Ray and Hideki, both dashing through a forest, run into each other and are knocked backward. When they see that they are enemies, Ray fumbles for his gun and Hideki for a grenade. The grenade explodes. Hideki wakes up hours later and sees that Ray is dead. He feels immense guilt and sadness. Hideki takes Ray’s pack, keeping helpful supplies as well as Ray’s collection of photos: a photo of Ray and his father, the photo from the school wall, and photos of the Japanese soldier with his family.
Hideki continues south. He shelters for a night with a family of Okinawans and a crazed Japanese private in a cave. When Hideki realizes that he has the mabui of Ray, he starts to see the ghost of Ray out of the corner of his eye. While he performs a ceremony, with the help of an Okinawan woman, to put the mabui of Ray to rest, a Japanese private thinks that Hideki and the Okinawan woman are spies and threatens to shoot them. Hideki escapes. He is found beneath a tank by American soldiers, who take him to an army hospital. Hideki leaves when he wakes up, still determined to find Kimiko. Along the way, he convinces an Okinawan family to surrender, explaining that Americans are no more monstrous than any other race.
Hideki helps a young Okinawan nurse, Masako, to survive a vicious US attack on a Japanese command post and army hospital. They go to a cave to recuperate, and Hideki hears Kimiko’s voice talking to a group of children. They are reunited.
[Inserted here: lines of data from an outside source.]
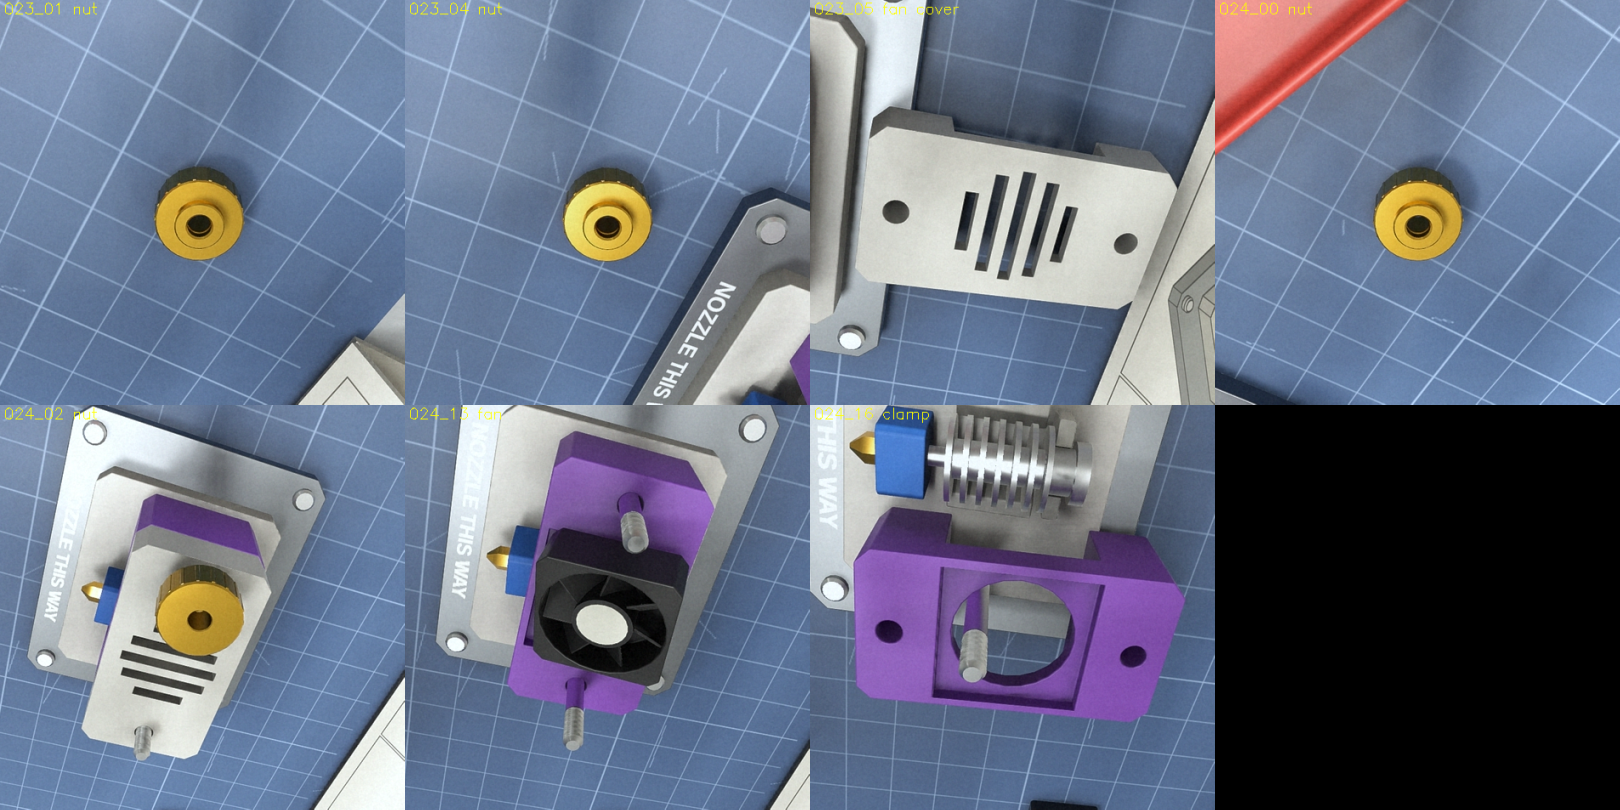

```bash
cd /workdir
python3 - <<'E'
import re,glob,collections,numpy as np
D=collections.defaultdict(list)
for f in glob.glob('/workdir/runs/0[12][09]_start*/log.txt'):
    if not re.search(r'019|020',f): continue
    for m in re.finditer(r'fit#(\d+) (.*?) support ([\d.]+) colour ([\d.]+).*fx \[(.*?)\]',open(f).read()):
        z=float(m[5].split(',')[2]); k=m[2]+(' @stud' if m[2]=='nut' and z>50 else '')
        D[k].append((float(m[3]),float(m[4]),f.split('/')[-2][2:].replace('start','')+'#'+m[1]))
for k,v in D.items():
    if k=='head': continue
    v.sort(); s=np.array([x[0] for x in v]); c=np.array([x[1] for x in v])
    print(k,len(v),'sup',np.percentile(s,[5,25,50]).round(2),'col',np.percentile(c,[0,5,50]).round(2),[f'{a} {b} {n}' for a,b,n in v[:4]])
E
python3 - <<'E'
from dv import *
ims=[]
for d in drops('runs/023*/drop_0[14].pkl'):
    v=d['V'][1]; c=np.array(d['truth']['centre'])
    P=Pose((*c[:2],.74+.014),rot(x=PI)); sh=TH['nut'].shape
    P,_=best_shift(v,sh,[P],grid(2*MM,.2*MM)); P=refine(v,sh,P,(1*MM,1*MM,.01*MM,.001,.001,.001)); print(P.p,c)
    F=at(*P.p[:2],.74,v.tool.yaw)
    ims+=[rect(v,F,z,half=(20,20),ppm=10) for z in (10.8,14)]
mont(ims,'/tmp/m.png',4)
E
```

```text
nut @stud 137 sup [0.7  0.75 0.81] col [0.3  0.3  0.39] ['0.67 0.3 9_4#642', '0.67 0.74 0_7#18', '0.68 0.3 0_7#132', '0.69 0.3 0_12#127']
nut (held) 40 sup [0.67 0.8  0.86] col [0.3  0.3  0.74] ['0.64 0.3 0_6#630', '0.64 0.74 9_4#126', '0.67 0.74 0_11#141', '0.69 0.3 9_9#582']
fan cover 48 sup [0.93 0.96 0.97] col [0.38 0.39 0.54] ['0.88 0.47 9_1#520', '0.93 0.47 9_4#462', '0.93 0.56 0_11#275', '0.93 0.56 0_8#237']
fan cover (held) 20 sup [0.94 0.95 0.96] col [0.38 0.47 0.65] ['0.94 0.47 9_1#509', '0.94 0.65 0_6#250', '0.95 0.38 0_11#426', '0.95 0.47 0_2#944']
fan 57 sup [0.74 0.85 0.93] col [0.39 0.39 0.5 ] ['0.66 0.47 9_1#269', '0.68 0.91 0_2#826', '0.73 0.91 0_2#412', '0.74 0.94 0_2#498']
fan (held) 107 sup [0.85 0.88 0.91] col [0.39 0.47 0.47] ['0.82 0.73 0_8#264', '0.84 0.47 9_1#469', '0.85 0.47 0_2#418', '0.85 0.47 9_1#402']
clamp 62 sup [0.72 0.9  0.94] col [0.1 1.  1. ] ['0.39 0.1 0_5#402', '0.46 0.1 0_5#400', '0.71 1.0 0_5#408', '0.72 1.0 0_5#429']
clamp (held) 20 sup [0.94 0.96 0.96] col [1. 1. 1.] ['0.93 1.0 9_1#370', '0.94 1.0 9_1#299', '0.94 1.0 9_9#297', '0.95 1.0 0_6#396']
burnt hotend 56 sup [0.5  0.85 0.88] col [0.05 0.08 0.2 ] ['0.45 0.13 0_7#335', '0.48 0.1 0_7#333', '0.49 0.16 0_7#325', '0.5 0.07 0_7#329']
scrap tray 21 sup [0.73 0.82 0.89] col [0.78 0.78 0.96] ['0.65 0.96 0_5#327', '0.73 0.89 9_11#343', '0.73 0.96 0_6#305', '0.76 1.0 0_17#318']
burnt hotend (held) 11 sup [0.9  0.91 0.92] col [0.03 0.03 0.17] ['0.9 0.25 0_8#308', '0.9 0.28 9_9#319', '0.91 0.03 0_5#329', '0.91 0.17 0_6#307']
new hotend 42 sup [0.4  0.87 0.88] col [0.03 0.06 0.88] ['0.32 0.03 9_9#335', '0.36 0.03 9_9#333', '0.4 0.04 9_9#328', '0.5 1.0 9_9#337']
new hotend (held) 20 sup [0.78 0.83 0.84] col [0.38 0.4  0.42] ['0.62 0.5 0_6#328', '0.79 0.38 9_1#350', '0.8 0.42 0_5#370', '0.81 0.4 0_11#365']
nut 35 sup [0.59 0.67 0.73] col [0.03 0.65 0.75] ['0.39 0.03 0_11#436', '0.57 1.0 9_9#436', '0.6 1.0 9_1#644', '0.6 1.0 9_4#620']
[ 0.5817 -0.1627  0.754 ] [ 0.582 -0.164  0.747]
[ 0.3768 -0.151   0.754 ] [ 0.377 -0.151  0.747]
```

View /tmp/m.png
Kimiko explains that the Japanese army is planning an assault on incoming American forces by using Okinawan children as human shields. Hideki, Masako, Kimiko, and the children escape north, sidestepping an unexploded US bomb and evading a Japanese soldier who tries to stop them.
As they travel, Hideki no longer wants to use his remaining grenade to kill anyone. While Kimiko, Masako, and the children pass, he distracts two Japanese soldiers by showing them his collection of photos. The soldiers entrust him with photos of their families and sweethearts. Hideki senses that they know that they will soon die.
When Hideki, Kimiko, Masako, and the children reach a US camp, Hideki instructs the group to take off their clothing and approach the Americans slowly, so as to appear harmless. He leaves his grenade with his discarded clothing, knowing that inciting violence will cause more violence. A scared American soldier shoots one of the children in the arm, but their squad leader, Big John, instructs them to let the children pass unharmed. Big John seems to recognize Ray’s mabui on Hideki.
Hideki and Kimiko go to the destroyed ruins of Shuri Castle, a landmark and a symbol of Okinawan history and culture. Hideki hangs the photos of the Japanese and American soldiers together in the ruins, mourning their loss and acknowledging their shared personhood despite their enmity.
Kimiko observes that Hideki has lost his own mabui when accidentally gaining Ray’s. Kimiko also observes that her brother, who was always cowardly and cursed with the mabui of their defeated ancestor Shigetomo, is now brave and free of Shigetomo’s mabui and resultant curse of cowardice. Kimiko feels that the landscape and the many lost mabuis illustrate the end of Okinawa, whereas Hideki suggests that it is a new beginning.